Für letzteres baut Peters gerade eine Redaktion von sechs bis neun ausgebildeten Journalisten auf. Ihr Job besteht aus zwei Teilen. Zum einen das Finden und Bewerten der wichtigsten Nachrichten und zum anderen die verlinkten Stücke der Partner prägnant zusammenzufassen.

Bevor die Berliner auf einen Artikel eines Partners extern verlinken, teasern sie die entsprechenden Stücke zuerst an. Dazu setzen sie auf ein Kartenlayout, das offensichtlich von der US-Plattform Vox inspiriert wurde. Pro Karte gibt es eine Story. Die Leser scrollen sich dann nicht mehr durch das Gesamtangebot, sondern sie swipen.

Nur mit einem Wisch navigieren die Leser also durch die einzelnen Karten. Zum Start ist die gesamte Nutzung kostenlos. Finanzieren soll sich Upday über Werbung. Auch hier verspricht das Kartensystem einen strategischen Vorteil, weil sich jeweils eine komplette Karte vermarkten lässt. Das garantiert – zumindest für Dauer eines Lidschlages – die ungeteilte Aufmerksamkeit der Leser, ohne dass Ad-Blocker eine Chance hätte, das Ausspielen der Werbung zu verhindern.

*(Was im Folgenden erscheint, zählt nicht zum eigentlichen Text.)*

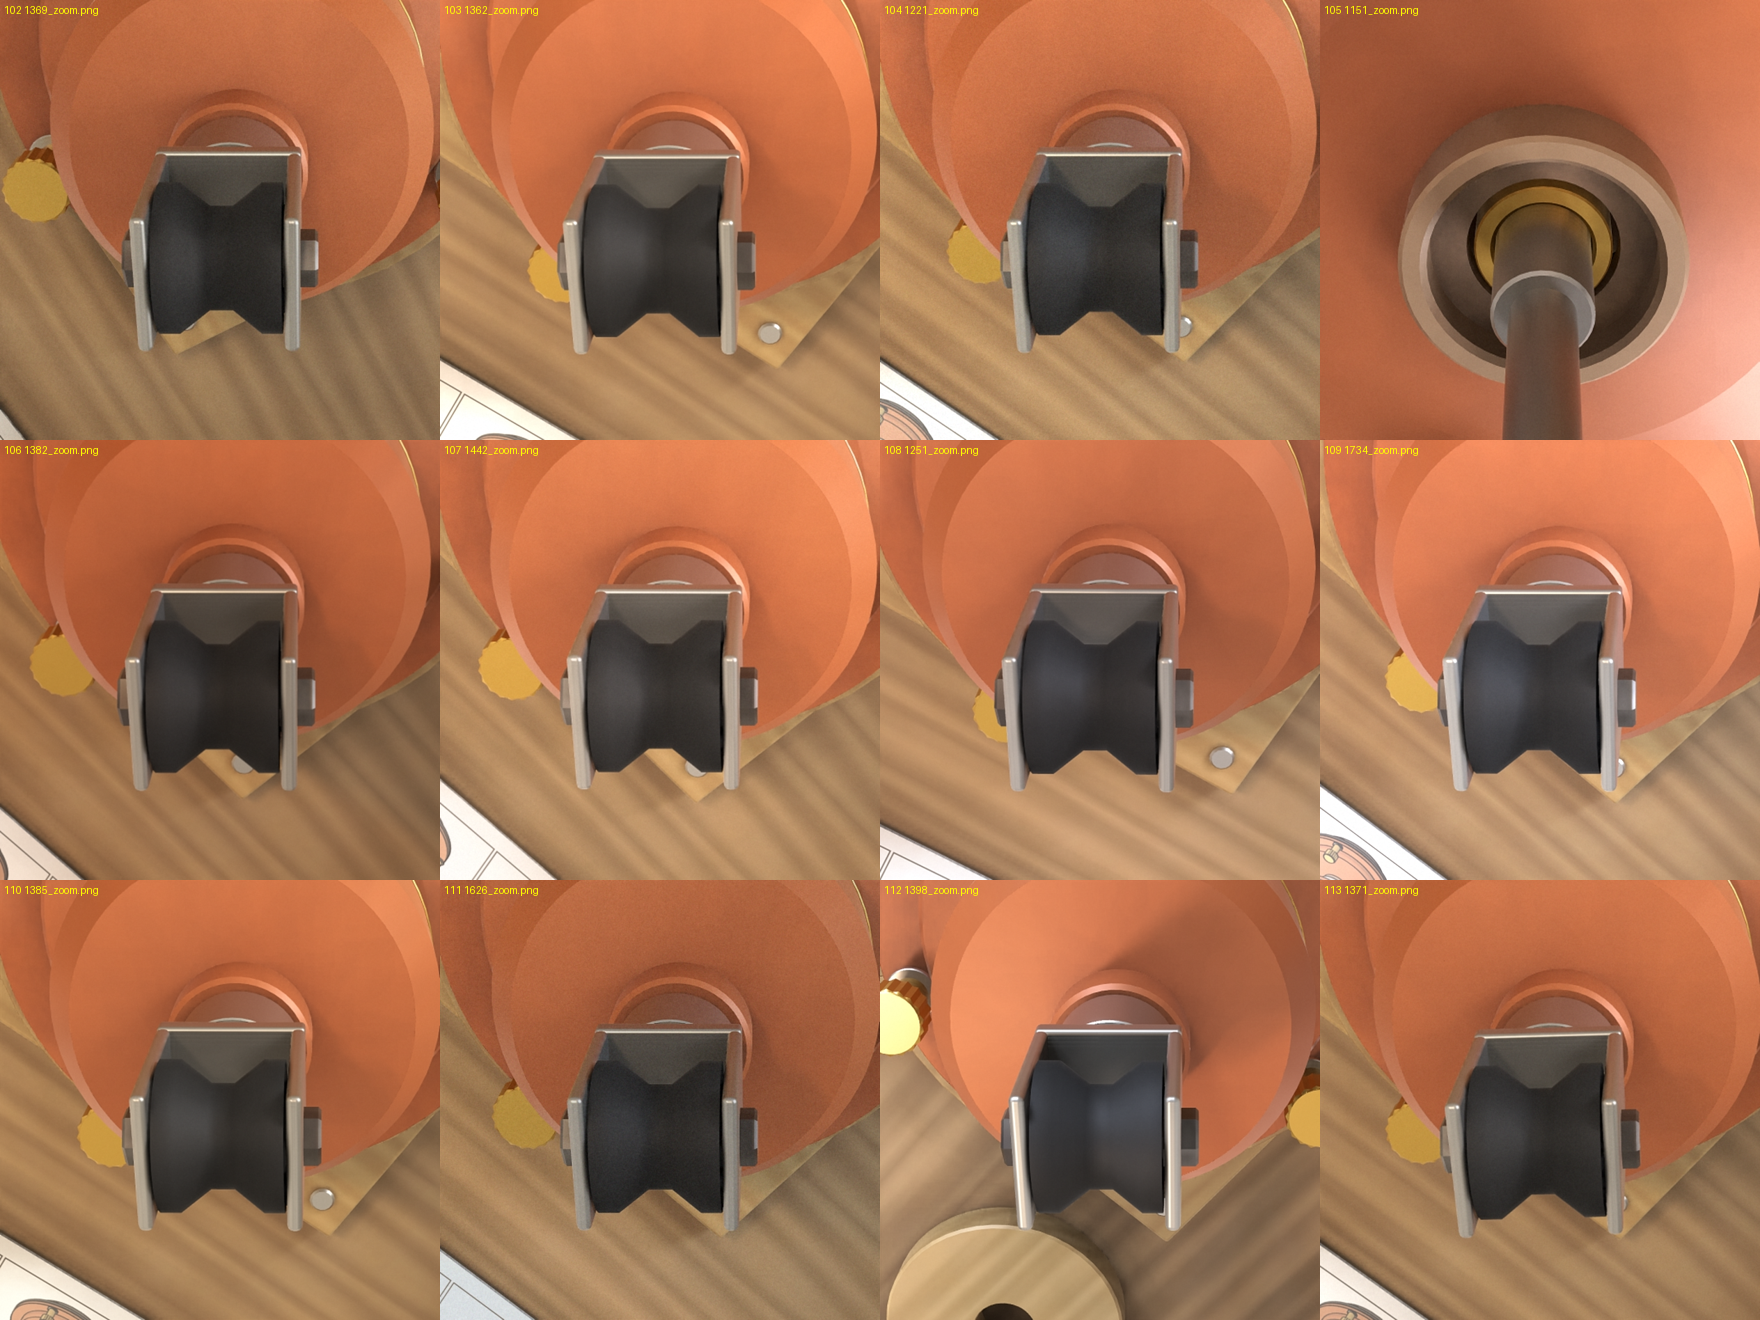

Aber auch die Content-Partner können laut Peters gleich doppelt von Upday profitieren. Sie erhalten zusätzlichen Traffic und werden von Springer nach den Regeln des Leistungsschutzrechtes für jeden Link bezahlt.

Wie es sich für ein anständiges Entwicklungsprojekt gehört, träumen die Macher schon heute von den nächsten Ausbaustufen. So ist die Einführung von Paid-Content-Diensten ebenso denkbar, wie eine Ausweitung von Upday über die Grenzen Europas hinweg.